Pain Management and Stress
- Power of your Mind to Change your Body

 
 
 
 

Over 14 million people over the world live with persistent pain and of those, almost one in four said that pain had kept them from their usual activities (including work) on at least 14 days in the last three months. This also included becoming less active and unfit and creating a 'no go' list of things to do.

Our work in our clinic has shown that many people get stuck in a vicious persistent pain cycles that repeats and escalates over time.

In the USA alone 100 million American adults suffer from chronic pain. As the incidence of chronic pain grows, so does the number of opioid prescriptions, surgeries, and visits to the doctor’s office. The annual economic cost of chronic pain is estimated at $600B, and the impact on the individual is just as severe. On average, chronic pain sufferers earn 37% less income, are more prone to depression and opioid addiction, and are 4X as likely to commit suicide.

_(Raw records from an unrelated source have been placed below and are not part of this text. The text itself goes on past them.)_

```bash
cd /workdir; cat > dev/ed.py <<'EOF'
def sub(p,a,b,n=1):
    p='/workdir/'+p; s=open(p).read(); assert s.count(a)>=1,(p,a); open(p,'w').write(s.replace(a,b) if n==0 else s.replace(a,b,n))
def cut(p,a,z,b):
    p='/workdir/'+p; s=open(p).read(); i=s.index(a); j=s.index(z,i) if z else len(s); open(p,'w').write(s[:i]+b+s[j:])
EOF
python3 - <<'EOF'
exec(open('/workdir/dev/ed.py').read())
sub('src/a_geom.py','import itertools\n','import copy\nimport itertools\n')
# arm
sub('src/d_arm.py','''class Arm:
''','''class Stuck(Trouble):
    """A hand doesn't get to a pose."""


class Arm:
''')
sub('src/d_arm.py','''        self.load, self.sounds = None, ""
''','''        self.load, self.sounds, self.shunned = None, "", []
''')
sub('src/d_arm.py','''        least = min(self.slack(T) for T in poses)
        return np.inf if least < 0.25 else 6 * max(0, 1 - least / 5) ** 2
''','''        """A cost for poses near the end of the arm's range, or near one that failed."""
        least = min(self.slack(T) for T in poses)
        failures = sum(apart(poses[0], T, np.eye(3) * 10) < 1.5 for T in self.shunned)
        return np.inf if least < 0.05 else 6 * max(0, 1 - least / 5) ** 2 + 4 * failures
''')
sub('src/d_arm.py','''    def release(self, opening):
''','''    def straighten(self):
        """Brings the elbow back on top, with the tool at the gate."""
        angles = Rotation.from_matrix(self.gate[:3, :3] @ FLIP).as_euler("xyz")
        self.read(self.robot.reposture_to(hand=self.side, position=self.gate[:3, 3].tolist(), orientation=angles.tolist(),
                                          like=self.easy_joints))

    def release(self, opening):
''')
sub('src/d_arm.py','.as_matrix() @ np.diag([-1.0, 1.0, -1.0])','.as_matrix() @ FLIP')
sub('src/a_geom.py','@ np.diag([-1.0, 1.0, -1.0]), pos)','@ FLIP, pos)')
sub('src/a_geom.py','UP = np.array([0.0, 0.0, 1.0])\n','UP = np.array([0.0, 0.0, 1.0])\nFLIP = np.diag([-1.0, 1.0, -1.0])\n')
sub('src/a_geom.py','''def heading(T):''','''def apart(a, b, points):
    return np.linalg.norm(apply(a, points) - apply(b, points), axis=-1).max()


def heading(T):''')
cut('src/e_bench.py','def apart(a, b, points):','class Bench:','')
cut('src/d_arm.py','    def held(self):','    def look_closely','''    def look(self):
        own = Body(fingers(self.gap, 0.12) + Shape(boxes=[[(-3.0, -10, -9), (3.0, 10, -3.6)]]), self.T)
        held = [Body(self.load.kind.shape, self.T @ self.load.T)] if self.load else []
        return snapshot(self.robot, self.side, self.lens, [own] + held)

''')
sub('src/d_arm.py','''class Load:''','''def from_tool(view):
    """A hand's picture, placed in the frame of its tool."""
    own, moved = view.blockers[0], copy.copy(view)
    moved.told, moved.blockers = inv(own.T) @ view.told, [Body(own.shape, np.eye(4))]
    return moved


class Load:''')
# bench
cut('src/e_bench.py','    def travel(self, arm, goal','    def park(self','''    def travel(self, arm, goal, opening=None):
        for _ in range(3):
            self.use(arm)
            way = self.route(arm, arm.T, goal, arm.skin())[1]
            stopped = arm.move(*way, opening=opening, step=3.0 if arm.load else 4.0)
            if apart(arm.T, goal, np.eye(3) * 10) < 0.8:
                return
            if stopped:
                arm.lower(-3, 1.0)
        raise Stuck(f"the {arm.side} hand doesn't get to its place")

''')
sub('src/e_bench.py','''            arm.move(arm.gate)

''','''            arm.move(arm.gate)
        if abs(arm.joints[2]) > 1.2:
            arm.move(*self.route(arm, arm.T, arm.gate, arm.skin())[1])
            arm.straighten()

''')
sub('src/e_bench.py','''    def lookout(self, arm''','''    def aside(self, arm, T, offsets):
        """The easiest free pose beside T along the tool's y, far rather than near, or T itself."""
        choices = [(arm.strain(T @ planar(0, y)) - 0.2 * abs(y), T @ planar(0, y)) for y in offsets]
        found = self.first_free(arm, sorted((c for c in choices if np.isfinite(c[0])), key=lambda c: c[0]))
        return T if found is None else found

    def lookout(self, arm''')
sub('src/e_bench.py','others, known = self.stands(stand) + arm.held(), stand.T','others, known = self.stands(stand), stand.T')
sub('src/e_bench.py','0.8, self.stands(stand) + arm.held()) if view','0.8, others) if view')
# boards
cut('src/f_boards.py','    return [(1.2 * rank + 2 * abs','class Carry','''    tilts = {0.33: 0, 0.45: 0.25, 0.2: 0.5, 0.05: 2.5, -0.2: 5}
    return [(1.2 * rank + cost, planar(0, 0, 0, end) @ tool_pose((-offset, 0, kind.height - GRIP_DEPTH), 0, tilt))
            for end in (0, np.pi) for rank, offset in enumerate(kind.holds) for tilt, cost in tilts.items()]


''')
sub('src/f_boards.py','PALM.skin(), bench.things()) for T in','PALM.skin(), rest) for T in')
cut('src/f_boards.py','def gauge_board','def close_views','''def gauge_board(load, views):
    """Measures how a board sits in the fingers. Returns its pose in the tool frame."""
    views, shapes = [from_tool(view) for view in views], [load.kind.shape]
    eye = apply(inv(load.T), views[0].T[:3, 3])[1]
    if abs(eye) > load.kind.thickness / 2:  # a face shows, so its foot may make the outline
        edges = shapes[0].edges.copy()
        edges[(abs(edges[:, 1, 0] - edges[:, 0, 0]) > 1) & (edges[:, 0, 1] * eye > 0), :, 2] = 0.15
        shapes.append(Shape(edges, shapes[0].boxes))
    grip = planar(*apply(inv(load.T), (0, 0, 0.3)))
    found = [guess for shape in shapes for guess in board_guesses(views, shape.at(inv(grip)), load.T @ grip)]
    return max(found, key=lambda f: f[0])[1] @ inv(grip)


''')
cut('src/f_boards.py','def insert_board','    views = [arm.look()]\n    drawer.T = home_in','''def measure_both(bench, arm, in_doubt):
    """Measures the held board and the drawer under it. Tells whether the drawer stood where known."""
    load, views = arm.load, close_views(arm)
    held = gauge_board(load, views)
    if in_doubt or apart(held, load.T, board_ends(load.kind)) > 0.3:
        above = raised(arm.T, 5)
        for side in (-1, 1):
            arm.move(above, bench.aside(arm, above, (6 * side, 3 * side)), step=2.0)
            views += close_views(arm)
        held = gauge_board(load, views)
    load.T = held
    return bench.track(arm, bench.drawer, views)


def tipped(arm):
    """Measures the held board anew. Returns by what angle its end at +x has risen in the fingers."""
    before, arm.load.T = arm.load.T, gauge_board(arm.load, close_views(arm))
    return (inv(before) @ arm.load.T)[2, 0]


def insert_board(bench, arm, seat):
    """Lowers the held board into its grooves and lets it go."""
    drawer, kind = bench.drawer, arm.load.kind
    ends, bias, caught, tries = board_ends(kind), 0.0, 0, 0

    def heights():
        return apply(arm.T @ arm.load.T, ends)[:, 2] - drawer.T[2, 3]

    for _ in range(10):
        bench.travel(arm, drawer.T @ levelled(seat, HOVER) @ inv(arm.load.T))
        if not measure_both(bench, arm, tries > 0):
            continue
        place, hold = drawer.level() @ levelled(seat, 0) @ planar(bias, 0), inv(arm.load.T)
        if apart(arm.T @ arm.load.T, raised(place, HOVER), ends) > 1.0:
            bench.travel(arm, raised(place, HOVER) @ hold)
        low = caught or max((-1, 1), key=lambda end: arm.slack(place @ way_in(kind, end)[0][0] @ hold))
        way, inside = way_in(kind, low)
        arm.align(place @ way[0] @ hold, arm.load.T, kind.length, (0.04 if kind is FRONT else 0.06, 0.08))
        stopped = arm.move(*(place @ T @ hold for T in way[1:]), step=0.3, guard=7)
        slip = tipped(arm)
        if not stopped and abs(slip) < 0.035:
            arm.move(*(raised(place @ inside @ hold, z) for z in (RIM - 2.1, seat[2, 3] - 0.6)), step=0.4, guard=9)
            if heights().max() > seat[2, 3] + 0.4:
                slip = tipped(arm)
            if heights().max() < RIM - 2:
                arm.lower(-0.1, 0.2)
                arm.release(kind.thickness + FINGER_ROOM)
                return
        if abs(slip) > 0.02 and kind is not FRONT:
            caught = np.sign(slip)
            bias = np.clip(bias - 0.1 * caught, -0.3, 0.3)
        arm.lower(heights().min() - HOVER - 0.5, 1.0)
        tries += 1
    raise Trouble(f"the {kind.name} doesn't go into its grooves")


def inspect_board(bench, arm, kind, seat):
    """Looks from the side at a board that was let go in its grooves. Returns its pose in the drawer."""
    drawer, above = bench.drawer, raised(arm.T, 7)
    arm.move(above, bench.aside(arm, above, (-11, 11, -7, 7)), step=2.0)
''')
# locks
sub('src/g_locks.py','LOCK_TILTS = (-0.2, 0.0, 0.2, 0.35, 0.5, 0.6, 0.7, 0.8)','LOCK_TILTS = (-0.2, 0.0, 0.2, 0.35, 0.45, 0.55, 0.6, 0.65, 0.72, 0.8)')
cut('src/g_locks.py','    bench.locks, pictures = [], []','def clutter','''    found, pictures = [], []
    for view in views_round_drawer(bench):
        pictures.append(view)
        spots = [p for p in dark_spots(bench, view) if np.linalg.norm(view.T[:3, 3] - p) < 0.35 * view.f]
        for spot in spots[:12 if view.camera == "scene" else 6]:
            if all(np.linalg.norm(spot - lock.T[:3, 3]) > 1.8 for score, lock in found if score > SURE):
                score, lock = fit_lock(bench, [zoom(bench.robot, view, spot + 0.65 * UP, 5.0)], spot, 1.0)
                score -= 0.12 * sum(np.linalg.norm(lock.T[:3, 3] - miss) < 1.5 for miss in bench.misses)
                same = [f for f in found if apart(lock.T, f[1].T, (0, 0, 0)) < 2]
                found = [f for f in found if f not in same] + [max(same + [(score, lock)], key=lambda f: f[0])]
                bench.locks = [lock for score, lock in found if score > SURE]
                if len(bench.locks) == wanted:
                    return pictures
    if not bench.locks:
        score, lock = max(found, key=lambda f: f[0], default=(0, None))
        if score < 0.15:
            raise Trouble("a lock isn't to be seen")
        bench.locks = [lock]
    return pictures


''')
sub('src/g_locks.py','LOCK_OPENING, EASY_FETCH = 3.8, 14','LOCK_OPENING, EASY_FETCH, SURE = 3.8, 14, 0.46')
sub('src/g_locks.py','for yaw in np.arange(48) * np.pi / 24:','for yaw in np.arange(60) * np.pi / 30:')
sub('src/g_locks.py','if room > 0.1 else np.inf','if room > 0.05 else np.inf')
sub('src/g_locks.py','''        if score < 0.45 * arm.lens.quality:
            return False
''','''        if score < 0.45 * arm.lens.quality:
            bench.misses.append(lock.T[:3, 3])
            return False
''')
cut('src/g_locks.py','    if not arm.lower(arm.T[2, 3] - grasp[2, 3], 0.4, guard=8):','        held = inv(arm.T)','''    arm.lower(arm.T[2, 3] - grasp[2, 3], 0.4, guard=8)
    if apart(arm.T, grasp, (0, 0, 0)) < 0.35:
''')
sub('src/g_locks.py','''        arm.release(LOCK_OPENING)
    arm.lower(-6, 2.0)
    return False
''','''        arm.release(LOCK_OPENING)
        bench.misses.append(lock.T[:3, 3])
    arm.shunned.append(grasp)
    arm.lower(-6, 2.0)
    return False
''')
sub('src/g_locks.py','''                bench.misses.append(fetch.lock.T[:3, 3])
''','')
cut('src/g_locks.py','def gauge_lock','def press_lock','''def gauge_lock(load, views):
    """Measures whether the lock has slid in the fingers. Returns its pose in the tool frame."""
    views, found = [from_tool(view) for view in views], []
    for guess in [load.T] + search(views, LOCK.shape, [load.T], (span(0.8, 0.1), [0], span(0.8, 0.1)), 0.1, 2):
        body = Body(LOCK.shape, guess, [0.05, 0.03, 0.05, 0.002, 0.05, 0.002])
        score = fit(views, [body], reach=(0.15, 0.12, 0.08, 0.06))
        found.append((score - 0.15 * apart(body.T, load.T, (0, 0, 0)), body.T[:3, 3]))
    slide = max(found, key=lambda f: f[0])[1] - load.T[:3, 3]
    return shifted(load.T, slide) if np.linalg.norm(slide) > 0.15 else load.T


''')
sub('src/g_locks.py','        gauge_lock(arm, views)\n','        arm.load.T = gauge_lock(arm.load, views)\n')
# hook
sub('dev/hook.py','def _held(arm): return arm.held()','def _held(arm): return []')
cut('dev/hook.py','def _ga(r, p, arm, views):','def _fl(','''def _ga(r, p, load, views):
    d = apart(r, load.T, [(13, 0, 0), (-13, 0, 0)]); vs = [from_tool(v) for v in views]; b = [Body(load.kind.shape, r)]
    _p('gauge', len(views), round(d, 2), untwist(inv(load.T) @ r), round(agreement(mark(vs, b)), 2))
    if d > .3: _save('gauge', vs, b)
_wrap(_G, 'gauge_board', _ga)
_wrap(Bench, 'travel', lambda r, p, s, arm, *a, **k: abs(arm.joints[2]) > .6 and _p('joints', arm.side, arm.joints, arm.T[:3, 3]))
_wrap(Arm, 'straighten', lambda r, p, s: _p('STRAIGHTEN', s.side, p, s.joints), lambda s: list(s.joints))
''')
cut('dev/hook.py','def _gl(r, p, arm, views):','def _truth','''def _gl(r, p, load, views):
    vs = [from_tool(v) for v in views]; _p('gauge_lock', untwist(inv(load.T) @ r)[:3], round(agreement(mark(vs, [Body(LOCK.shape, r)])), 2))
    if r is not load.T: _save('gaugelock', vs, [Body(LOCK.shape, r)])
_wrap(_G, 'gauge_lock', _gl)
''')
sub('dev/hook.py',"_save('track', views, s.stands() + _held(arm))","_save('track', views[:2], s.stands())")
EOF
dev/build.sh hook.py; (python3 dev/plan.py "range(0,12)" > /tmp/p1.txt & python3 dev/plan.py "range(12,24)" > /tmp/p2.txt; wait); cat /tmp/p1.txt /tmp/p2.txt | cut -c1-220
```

Fortunately, modern scientific research is beginning to paint a clear path out of the current chronic pain epidemic. Study after study - from the best scientists and institutions in the world - show that the brain-mind-body union play a much more significant role in chronic pain than we once thought. This means that chronic pain is not solely a condition of the body. And therefore, by offering therapy to the brain, we can break the ongoing cycle of pain.

AAIA’s mission is to provide widespread access to evidence-based, safe, and effective chronic pain therapy for those in need.

HOW IT WORKS
When pain persists, becoming “chronic” research shows that psychological and emotional elements can play a major role. These non-physical components can help the brain “learn” to be in pain, re-wiring the body’s neural circuitry to perpetuate the sensation of pain.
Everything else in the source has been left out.